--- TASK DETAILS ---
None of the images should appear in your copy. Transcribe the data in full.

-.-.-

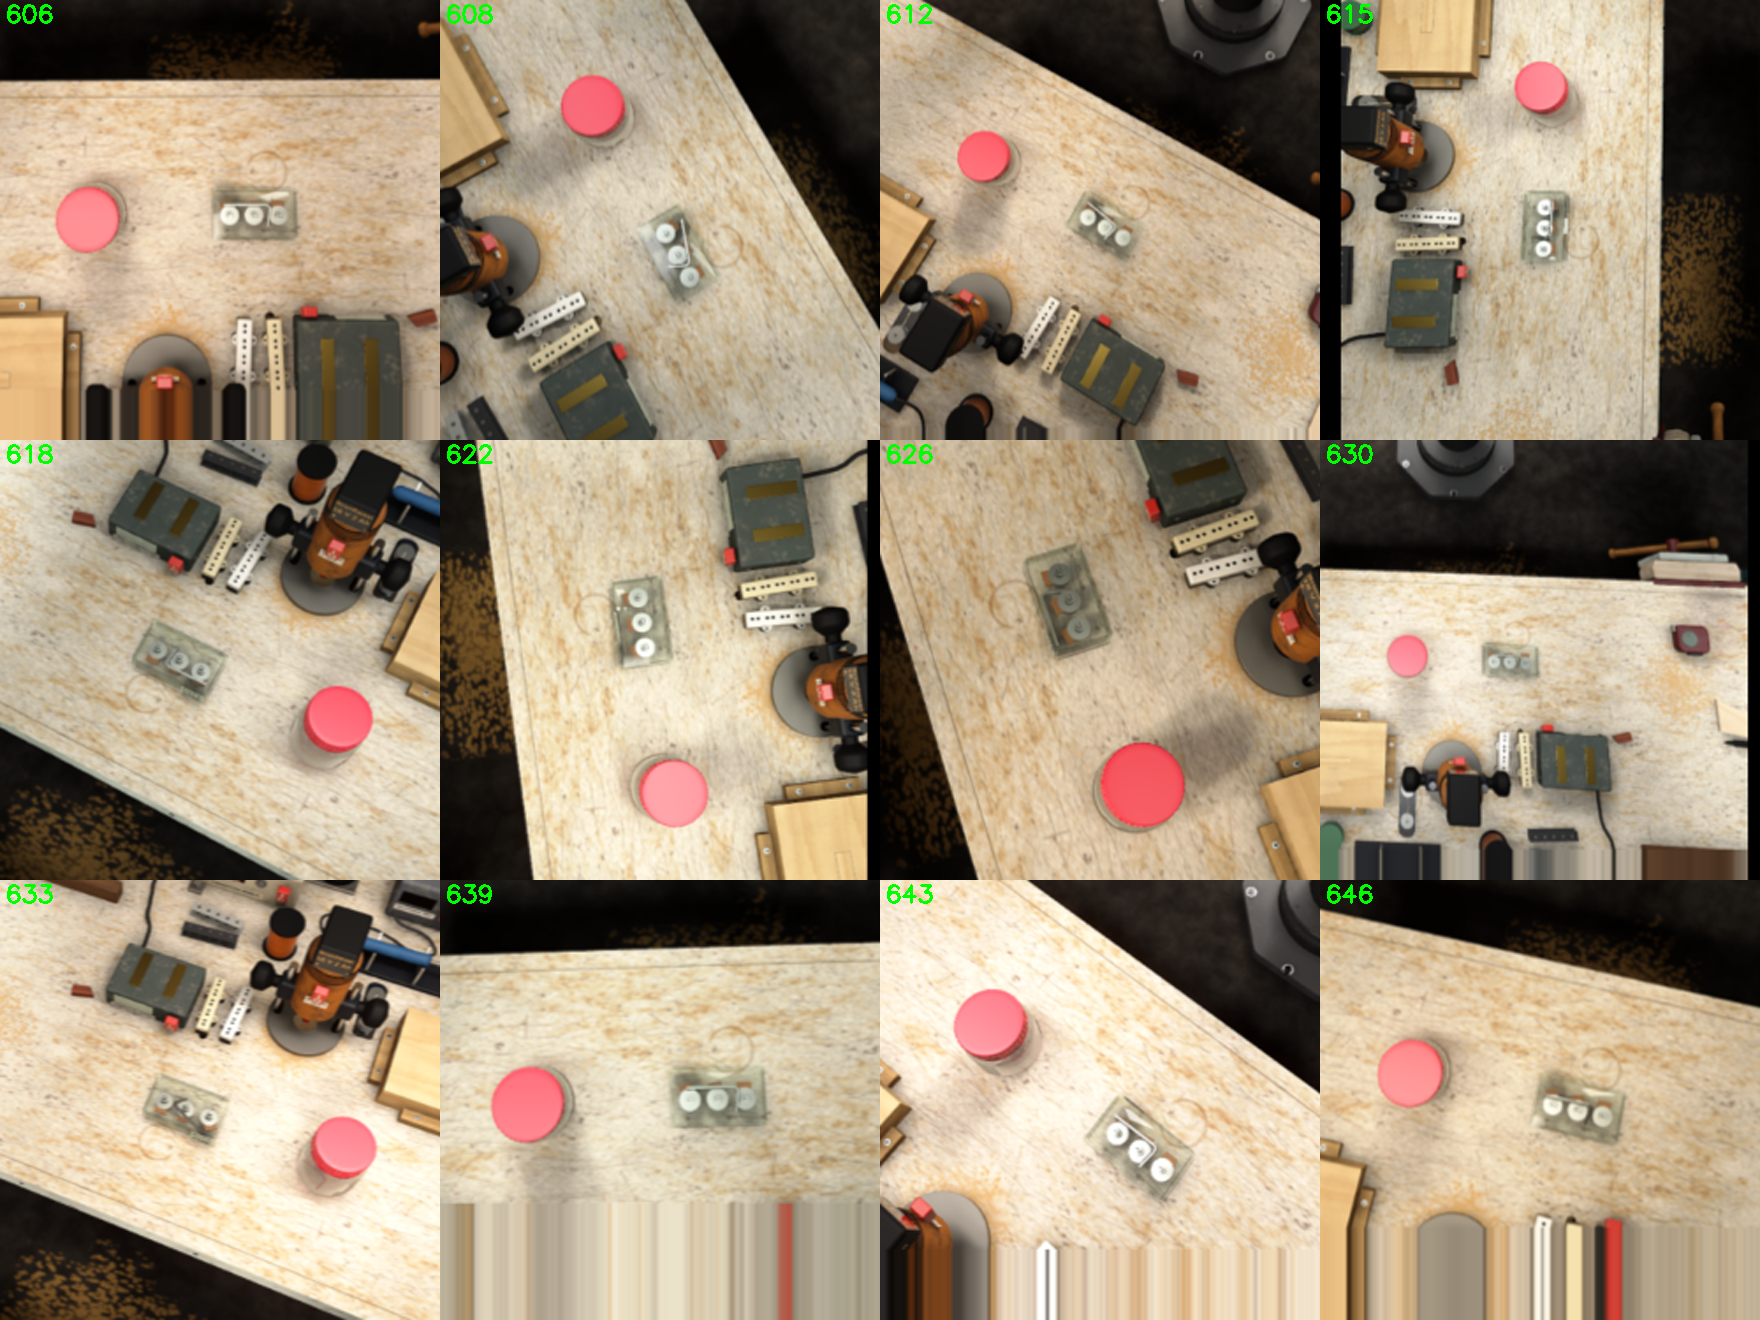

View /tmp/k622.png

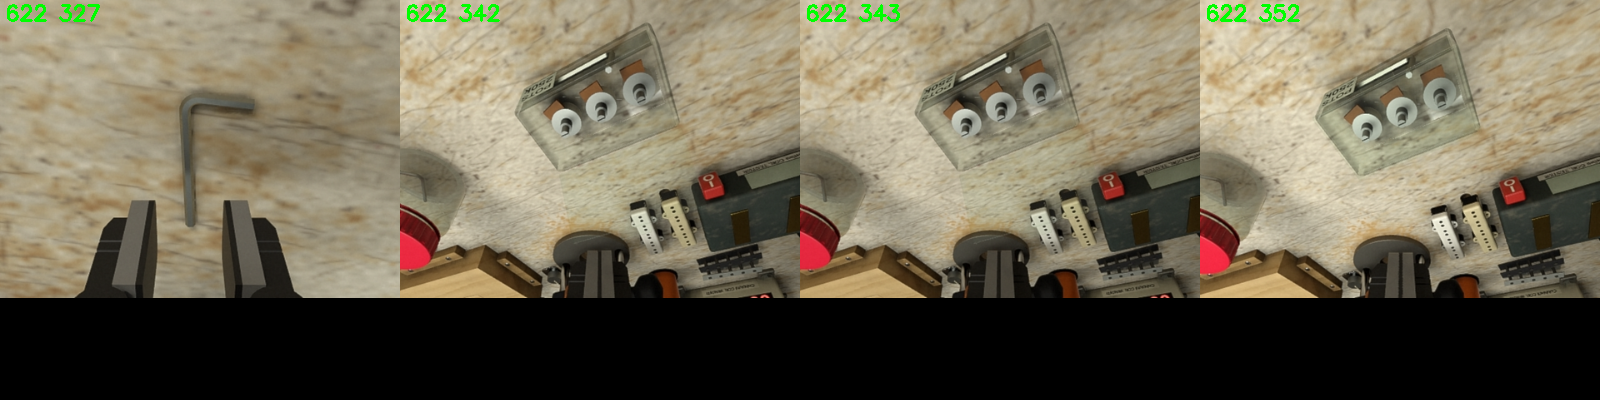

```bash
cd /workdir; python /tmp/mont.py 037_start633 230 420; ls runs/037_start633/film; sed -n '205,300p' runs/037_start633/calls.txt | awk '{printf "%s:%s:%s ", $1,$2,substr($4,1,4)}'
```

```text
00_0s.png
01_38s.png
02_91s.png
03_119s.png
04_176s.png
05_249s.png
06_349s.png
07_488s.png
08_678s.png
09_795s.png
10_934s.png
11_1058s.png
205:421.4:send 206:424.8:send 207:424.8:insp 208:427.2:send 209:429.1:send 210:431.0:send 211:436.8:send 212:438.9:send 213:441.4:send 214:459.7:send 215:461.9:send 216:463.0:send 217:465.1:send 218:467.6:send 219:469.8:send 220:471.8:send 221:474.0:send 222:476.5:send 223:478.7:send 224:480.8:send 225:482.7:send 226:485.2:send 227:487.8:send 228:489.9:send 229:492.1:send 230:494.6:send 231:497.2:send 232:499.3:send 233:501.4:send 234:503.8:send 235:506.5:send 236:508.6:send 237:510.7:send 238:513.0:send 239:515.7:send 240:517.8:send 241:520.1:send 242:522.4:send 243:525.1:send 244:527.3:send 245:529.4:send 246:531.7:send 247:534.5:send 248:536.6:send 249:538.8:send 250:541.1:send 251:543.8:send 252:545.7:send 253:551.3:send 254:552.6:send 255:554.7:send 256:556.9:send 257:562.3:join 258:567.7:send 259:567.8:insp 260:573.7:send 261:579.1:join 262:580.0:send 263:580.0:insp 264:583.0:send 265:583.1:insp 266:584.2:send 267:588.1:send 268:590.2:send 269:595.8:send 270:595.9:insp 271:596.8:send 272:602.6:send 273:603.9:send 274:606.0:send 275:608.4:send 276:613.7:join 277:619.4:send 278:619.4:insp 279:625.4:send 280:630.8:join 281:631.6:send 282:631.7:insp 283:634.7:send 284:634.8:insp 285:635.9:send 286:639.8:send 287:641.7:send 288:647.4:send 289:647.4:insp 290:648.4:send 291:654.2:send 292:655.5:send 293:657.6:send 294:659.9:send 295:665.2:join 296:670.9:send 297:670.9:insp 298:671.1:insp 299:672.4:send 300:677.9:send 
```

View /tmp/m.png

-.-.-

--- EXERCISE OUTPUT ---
View /tmp/k622.png


```bash
cd /workdir; python /tmp/mont.py 037_start633 230 420; ls runs/037_start633/film; sed -n '205,300p' runs/037_start633/calls.txt | awk '{printf "%s:%s:%s ", $1,$2,substr($4,1,4)}'
```

```text
00_0s.png
01_38s.png
02_91s.png
03_119s.png
04_176s.png
05_249s.png
06_349s.png
07_488s.png
08_678s.png
09_795s.png
10_934s.png
11_1058s.png
205:421.4:send 206:424.8:send 207:424.8:insp 208:427.2:send 209:429.1:send 210:431.0:send 211:436.8:send 212:438.9:send 213:441.4:send 214:459.7:send 215:461.9:send 216:463.0:send 217:465.1:send 218:467.6:send 219:469.8:send 220:471.8:send 221:474.0:send 222:476.5:send 223:478.7:send 224:480.8:send 225:482.7:send 226:485.2:send 227:487.8:send 228:489.9:send 229:492.1:send 230:494.6:send 231:497.2:send 232:499.3:send 233:501.4:send 234:503.8:send 235:506.5:send 236:508.6:send 237:510.7:send 238:513.0:send 239:515.7:send 240:517.8:send 241:520.1:send 242:522.4:send 243:525.1:send 244:527.3:send 245:529.4:send 246:531.7:send 247:534.5:send 248:536.6:send 249:538.8:send 250:541.1:send 251:543.8:send 252:545.7:send 253:551.3:send 254:552.6:send 255:554.7:send 256:556.9:send 257:562.3:join 258:567.7:send 259:567.8:insp 260:573.7:send 261:579.1:join 262:580.0:send 263:580.0:insp 264:583.0:send 265:583.1:insp 266:584.2:send 267:588.1:send 268:590.2:send 269:595.8:send 270:595.9:insp 271:596.8:send 272:602.6:send 273:603.9:send 274:606.0:send 275:608.4:send 276:613.7:join 277:619.4:send 278:619.4:insp 279:625.4:send 280:630.8:join 281:631.6:send 282:631.7:insp 283:634.7:send 284:634.8:insp 285:635.9:send 286:639.8:send 287:641.7:send 288:647.4:send 289:647.4:insp 290:648.4:send 291:654.2:send 292:655.5:send 293:657.6:send 294:659.9:send 295:665.2:join 296:670.9:send 297:670.9:insp 298:671.1:insp 299:672.4:send 300:677.9:send 
```

View /tmp/m.png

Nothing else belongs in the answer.